Now they are offering us more milk with more of the same morning and afternoon (no offense to the hosts who are just doing their jobs), and frankly, from what I heard, I was not inspired. When I turned it on they were talking about something “geriatric” which did not inspire me to buy a book or check out a website as the “Issues, Etc.” interview with Greg Koukl did. The only thing it inspired me to do was to change back to the rock station.

I did briefly switch back to give it a second chance. They were then interviewing a person who did some missional work.
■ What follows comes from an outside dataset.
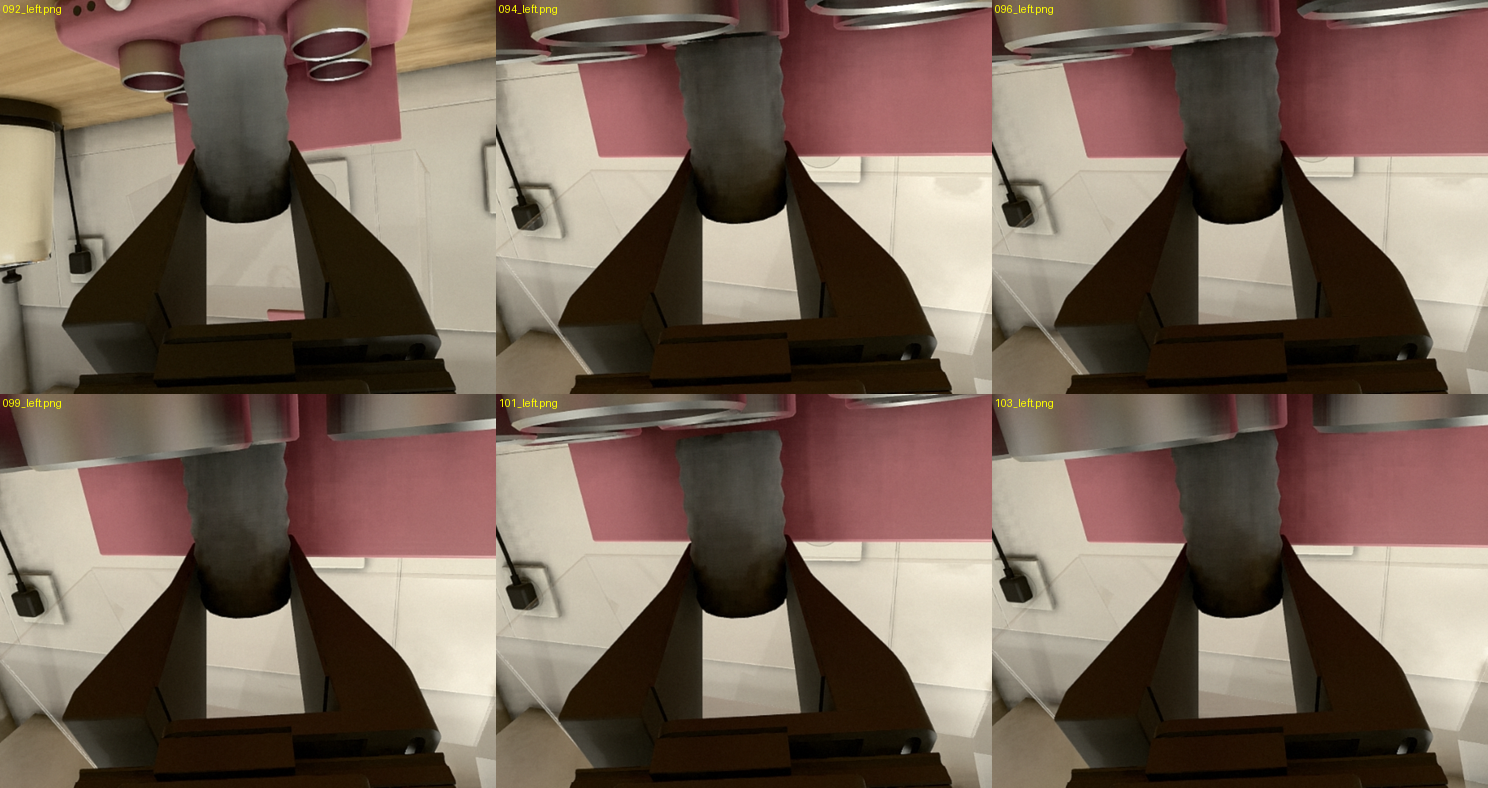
Very laudable, yet there are thousands of missionaries around the world who could have just as easily been interviewed. Don’t get me wrong—I’m not downplaying this man’s work in spreading the Gospel to those who have never heard—I just want to know why we are hearing “nice stories” about “nice people” and not hearing that which encourages us in our faith, builds up the body of Christ, and equips the saints so that we can spread the Gospel.

I, for one am not inspired. I cannot speak for the whole world.

Whose Church?

I’ve been doing some thinking here. The phrase that keeps popping up, especially under “comments” on the petition is, “This is not your Grandfather’s church.” The phrase, as you know, is a certain synodical leader’s turn of the phrase, “This is not your Father’s Oldsmobile.” This of course makes my mind jump to Dave Barry’s 25 things I’ve learned in 50 years.

Number teen-something states:
“The value of advertising is that it tells you the exact opposite of what the advertiser actually thinks.For example: If the advertisement says, "This is not your Father's Oldsmobile," the advertiser is desperately concerned that this Oldsmobile, like all other Oldsmobiles, appeals primarily to old farts like your father. . .”

In good Lutheran fashion, I pose, what does this mean? Obviously Dave Barry is attempting to be funny, yet I ask if he is inadvertently commenting on the fact that no matter how much we try to move away from our grandfather’s church, there is no getting around the fact that that’s exactly what we should be?

What is/was our grandfather’s church? I speak with others who say our grandfather’s church is nothing more nor less than CHRIST’S church. Never was ours. It wasn’t Peter’s, the Pope’s, Martin Luther’s. . . it is Christ’s. I’d like it to stay that way. Period.